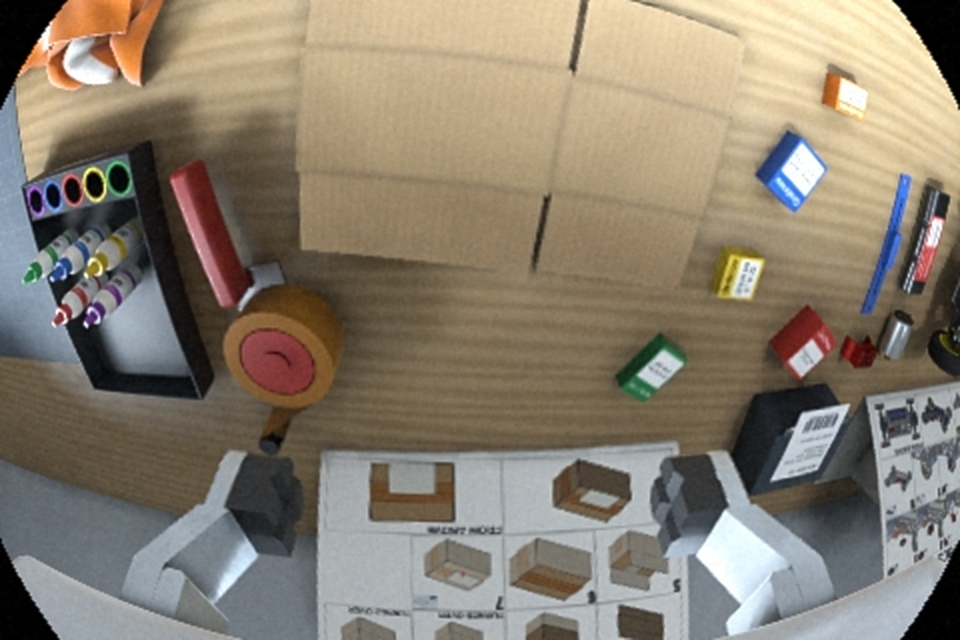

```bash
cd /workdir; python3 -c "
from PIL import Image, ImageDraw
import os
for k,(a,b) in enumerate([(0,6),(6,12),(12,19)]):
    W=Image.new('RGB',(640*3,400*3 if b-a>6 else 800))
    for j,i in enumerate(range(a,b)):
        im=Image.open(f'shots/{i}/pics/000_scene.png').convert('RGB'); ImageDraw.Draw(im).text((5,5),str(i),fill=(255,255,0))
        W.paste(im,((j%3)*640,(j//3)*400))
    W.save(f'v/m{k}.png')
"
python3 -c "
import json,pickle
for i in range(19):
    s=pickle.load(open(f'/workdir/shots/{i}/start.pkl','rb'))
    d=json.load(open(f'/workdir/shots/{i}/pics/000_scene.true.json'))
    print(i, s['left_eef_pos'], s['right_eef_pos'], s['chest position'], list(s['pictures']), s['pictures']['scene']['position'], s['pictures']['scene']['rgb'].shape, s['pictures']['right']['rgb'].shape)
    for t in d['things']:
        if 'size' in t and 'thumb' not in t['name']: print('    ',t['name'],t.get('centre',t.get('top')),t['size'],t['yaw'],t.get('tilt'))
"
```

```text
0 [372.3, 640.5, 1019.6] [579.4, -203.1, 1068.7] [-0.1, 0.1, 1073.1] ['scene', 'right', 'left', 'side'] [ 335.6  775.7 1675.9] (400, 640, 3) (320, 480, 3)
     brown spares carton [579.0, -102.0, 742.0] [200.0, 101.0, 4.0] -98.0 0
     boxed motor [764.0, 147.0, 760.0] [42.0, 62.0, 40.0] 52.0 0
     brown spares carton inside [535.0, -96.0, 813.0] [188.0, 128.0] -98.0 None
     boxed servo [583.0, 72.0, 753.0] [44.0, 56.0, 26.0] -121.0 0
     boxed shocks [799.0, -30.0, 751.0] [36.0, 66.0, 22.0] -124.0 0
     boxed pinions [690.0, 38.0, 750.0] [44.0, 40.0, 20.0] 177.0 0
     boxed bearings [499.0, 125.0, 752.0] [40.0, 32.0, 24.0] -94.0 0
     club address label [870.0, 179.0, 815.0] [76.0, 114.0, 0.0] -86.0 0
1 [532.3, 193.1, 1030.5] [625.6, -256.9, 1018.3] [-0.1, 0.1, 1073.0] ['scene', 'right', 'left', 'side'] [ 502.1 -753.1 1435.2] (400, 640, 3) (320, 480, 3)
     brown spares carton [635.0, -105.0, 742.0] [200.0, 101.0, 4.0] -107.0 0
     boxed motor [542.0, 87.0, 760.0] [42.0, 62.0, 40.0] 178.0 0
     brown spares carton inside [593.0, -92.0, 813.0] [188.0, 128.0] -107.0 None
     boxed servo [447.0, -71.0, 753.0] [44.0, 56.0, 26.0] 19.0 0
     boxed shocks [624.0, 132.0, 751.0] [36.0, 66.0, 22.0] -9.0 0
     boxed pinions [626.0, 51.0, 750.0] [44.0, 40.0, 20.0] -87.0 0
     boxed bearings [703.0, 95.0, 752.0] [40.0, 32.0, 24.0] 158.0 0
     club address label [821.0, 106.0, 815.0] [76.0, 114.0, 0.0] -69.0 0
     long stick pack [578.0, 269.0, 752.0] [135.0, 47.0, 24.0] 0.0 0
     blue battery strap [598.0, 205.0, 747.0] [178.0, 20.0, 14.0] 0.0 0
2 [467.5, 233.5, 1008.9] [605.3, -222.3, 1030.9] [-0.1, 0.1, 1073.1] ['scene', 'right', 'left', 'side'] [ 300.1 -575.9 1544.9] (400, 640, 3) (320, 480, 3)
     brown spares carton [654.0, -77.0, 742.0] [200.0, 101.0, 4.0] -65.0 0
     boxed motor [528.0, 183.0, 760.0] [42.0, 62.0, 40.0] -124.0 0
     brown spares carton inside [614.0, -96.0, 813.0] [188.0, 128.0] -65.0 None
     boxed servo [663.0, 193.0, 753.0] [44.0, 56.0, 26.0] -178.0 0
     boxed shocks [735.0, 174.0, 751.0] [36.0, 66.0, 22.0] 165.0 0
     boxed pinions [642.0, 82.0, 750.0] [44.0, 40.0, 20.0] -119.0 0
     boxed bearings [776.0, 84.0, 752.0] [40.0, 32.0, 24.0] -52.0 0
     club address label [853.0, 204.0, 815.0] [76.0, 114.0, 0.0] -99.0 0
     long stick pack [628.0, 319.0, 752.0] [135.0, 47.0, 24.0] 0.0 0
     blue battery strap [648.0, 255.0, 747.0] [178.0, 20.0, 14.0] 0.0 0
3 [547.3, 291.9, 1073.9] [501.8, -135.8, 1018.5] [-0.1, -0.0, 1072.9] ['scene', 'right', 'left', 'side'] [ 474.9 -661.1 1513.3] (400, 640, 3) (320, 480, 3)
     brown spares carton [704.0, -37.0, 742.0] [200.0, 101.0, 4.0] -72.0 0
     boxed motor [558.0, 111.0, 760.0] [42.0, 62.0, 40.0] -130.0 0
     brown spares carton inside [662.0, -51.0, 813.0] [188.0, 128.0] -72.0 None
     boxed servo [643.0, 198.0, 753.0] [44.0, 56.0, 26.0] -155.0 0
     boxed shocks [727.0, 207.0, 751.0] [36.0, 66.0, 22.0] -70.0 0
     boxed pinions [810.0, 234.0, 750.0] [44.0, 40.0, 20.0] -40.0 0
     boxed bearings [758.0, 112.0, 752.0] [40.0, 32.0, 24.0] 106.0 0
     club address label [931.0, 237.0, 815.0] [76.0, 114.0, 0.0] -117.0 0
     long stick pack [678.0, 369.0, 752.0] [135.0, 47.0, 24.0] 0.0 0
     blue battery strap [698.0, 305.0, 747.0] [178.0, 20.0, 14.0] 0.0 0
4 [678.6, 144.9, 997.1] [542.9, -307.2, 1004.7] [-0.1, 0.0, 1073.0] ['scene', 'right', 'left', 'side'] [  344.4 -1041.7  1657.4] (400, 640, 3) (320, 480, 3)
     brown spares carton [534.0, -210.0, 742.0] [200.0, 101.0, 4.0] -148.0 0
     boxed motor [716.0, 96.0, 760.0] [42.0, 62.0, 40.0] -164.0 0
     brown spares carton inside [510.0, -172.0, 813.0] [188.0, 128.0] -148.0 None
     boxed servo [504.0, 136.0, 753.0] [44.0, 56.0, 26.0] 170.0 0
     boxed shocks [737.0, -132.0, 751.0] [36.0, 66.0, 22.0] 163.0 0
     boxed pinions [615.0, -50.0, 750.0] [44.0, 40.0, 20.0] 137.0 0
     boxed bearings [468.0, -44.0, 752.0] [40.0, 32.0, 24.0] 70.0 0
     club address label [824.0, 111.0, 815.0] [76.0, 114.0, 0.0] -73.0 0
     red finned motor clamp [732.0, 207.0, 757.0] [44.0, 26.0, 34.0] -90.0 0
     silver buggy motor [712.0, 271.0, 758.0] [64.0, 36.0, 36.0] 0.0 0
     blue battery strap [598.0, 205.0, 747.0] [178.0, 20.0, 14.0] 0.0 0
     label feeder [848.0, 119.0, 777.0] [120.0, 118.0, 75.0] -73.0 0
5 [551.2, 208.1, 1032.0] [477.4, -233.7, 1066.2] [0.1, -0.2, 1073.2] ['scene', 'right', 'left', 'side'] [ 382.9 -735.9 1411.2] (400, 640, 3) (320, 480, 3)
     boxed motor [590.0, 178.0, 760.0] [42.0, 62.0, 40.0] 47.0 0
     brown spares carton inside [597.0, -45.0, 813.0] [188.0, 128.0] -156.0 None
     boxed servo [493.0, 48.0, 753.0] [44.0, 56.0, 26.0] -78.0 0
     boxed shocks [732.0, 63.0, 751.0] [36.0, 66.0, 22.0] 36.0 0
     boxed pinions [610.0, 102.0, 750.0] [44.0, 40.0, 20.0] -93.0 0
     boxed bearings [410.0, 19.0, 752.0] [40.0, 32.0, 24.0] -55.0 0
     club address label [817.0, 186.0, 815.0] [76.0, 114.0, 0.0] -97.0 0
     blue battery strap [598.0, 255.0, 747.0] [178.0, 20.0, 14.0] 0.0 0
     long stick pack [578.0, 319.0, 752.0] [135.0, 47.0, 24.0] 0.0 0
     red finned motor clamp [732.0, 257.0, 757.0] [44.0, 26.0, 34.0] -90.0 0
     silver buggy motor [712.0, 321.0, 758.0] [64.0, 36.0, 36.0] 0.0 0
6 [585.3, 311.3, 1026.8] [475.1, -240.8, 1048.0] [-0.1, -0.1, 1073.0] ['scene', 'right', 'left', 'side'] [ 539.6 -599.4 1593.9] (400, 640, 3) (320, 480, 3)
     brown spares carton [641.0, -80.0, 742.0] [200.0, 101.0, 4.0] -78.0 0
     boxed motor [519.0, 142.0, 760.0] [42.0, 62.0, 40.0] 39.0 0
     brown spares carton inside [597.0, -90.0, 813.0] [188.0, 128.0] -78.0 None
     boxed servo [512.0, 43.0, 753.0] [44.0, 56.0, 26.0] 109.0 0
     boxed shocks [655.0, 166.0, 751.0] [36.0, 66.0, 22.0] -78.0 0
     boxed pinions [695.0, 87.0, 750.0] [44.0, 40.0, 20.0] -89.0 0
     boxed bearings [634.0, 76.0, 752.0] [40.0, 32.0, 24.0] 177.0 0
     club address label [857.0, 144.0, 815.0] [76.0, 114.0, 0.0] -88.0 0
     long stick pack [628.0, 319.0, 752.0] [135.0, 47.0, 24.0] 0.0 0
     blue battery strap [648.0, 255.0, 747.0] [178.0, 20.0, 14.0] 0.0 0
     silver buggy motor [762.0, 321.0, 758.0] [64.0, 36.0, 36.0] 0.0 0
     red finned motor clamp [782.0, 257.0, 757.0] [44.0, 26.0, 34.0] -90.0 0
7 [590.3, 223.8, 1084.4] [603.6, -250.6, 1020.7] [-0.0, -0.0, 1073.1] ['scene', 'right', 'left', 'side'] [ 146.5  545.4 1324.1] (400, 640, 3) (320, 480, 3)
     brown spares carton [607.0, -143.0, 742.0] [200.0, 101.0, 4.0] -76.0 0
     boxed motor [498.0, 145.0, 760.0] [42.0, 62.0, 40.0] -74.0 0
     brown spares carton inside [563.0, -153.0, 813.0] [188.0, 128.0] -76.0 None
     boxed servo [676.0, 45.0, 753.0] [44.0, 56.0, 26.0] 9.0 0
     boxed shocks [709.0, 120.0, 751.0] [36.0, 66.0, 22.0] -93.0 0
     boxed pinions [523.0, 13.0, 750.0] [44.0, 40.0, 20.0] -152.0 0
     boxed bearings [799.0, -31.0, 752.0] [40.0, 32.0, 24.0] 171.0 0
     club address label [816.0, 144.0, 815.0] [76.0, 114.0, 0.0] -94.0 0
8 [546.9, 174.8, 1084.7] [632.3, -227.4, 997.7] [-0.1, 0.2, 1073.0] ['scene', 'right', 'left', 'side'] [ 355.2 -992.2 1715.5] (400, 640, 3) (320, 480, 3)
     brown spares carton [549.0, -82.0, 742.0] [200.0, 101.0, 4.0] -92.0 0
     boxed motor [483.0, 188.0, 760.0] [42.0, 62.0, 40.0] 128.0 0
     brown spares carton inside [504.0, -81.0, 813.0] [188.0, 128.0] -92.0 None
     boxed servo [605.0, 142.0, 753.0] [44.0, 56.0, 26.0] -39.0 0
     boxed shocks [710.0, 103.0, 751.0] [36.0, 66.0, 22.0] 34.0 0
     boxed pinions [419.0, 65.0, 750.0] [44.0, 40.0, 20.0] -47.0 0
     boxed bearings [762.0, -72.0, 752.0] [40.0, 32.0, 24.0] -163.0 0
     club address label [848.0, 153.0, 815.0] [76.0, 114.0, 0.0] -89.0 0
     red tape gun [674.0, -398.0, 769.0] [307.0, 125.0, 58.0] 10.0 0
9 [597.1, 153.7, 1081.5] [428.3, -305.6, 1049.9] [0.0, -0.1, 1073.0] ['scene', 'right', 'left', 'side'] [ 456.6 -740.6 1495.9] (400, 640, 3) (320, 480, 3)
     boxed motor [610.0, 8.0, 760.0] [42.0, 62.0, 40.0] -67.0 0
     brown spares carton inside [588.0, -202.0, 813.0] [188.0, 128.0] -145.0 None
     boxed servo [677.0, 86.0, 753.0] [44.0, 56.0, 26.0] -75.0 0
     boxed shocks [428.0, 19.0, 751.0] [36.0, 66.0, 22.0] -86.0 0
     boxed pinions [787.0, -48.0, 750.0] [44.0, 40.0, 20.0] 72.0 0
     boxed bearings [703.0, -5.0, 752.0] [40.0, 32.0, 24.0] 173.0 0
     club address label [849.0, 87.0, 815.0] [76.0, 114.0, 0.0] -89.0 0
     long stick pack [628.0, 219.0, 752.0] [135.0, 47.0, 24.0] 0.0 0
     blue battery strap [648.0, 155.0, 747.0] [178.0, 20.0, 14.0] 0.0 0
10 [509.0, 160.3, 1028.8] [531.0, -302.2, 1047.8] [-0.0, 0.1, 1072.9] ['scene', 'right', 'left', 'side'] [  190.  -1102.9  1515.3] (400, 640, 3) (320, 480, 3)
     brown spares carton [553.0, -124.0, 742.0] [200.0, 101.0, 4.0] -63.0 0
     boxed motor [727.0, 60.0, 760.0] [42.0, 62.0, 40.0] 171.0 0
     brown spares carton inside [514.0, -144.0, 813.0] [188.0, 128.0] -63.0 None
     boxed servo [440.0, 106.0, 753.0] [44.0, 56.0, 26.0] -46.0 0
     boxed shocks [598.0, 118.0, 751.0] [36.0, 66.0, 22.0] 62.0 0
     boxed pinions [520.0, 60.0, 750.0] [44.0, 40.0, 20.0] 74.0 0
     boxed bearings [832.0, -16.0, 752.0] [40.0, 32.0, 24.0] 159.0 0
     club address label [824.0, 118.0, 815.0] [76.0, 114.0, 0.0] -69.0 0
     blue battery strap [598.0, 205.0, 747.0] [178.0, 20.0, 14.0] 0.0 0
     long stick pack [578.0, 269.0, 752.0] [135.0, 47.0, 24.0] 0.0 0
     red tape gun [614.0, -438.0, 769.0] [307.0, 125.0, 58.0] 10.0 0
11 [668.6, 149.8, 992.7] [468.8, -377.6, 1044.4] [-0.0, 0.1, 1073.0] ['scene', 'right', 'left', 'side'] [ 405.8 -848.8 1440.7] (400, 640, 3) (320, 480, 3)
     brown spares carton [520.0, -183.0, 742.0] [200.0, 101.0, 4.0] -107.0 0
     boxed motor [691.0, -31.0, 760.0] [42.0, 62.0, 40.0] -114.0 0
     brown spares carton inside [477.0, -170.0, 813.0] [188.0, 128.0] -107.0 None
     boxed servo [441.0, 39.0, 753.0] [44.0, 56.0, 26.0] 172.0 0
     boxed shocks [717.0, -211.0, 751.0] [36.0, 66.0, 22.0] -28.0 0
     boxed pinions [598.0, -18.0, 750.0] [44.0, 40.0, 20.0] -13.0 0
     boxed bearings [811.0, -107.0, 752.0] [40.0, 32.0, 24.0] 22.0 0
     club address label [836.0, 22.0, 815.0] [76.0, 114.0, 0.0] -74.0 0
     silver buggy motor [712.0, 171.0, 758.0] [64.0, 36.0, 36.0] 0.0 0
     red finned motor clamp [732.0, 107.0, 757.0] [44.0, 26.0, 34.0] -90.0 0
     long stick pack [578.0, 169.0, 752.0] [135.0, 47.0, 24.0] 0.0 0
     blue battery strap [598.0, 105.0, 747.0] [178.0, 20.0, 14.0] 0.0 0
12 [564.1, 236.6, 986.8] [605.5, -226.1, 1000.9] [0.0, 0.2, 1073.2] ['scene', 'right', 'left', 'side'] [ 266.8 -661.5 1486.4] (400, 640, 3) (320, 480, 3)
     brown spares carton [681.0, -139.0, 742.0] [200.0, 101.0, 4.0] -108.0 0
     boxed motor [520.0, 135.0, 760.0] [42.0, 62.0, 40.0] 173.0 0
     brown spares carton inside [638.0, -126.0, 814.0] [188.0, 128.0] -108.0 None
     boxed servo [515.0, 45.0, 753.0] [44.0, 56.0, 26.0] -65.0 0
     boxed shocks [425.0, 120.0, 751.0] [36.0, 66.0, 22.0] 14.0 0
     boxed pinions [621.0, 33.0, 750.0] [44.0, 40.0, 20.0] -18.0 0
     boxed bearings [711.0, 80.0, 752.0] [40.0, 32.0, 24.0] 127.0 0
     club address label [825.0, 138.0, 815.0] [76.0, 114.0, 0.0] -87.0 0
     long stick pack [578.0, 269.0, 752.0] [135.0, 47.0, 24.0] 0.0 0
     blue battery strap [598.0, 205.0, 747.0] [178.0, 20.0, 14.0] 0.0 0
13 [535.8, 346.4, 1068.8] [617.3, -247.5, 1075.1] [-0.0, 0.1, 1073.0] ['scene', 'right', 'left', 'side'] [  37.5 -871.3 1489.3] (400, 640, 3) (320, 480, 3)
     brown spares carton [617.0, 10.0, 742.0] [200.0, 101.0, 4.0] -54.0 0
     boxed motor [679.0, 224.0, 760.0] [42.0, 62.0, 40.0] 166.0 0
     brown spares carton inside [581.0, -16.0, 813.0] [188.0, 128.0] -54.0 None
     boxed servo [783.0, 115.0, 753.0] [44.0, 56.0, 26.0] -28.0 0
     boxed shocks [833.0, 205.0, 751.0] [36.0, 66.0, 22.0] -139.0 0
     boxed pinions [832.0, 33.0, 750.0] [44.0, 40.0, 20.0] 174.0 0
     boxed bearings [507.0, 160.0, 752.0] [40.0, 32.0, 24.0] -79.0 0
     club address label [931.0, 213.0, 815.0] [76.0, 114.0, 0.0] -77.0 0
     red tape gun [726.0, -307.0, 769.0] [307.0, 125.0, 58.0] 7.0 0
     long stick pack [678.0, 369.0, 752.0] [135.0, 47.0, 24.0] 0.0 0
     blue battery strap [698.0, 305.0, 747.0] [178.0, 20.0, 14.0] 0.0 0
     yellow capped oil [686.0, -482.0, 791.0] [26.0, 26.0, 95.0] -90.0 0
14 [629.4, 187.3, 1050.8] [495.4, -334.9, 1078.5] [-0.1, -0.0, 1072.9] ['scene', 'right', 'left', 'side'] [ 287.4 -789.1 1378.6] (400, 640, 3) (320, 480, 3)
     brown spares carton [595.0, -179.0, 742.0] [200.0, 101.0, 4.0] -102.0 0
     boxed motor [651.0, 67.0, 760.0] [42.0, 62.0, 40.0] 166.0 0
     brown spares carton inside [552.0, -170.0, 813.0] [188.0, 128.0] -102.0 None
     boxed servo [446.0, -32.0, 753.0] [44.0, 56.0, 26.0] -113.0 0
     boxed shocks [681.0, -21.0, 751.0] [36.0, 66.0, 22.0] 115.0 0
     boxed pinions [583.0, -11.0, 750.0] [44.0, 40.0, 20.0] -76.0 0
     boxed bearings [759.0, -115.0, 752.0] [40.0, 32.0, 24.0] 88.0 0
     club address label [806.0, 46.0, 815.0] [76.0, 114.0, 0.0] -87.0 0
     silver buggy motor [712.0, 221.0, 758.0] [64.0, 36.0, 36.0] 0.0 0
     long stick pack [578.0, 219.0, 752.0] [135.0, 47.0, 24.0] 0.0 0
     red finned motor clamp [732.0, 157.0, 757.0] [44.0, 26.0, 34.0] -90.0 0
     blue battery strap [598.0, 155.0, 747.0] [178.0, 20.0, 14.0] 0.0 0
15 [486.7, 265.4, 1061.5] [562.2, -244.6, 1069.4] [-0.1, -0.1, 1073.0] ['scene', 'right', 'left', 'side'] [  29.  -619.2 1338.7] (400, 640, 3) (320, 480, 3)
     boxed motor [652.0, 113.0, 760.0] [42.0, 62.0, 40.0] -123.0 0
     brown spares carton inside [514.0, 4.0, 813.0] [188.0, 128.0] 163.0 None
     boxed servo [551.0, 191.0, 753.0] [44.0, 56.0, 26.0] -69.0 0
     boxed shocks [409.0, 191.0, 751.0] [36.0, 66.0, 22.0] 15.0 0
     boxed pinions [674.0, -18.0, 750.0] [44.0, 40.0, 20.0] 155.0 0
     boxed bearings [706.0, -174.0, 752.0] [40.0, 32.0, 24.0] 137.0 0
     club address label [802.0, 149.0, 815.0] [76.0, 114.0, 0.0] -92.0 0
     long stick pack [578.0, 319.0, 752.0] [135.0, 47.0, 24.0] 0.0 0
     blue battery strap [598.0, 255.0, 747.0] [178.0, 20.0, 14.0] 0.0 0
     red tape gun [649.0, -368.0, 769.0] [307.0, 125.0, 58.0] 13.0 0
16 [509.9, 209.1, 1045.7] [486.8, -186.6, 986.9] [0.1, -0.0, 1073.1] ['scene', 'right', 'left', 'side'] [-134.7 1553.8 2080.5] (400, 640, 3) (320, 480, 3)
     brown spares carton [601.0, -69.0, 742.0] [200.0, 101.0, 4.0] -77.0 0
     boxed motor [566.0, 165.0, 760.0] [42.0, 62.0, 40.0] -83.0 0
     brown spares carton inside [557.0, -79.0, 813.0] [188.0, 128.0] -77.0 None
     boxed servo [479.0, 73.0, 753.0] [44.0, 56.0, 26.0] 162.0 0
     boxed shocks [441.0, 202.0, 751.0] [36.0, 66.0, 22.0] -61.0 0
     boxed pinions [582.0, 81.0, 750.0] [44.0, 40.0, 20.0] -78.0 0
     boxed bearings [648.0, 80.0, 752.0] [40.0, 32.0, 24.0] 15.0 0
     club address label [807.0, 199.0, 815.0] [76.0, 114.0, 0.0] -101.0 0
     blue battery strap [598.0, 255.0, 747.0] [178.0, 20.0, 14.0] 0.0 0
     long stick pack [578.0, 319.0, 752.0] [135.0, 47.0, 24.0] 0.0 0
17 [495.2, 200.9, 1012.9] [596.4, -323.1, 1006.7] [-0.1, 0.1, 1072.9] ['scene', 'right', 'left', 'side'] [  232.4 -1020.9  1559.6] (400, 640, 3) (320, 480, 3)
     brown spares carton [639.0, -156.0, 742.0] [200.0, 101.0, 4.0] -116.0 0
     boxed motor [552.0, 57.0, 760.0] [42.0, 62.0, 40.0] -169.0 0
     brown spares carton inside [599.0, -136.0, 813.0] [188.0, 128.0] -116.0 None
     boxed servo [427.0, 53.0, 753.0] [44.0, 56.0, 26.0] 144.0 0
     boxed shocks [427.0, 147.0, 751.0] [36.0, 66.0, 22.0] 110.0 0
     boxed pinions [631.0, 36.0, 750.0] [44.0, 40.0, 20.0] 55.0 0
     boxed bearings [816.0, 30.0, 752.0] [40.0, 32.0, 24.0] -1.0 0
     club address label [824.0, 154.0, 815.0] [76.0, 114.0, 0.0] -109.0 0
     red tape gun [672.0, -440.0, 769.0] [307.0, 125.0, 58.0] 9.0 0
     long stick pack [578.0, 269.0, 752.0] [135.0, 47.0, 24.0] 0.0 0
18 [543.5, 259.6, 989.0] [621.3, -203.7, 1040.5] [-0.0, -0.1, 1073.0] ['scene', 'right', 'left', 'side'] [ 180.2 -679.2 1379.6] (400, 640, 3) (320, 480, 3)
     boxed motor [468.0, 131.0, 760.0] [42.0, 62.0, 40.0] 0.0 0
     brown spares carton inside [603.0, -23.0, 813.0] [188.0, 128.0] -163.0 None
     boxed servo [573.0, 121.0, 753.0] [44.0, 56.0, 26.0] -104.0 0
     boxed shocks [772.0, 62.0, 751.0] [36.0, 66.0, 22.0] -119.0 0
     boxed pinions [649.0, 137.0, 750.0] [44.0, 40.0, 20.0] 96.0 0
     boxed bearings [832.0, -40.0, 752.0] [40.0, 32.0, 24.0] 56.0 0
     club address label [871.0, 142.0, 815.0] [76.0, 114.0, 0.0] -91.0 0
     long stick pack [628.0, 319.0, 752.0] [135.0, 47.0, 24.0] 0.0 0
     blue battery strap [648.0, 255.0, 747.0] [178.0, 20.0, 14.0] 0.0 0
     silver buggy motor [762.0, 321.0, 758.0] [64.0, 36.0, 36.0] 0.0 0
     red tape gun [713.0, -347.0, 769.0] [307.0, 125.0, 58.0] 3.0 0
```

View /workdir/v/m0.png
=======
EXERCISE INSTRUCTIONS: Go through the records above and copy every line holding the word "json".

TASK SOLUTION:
import json,pickle
    d=json.load(open(f'/workdir/shots/{i}/pics/000_scene.true.json'))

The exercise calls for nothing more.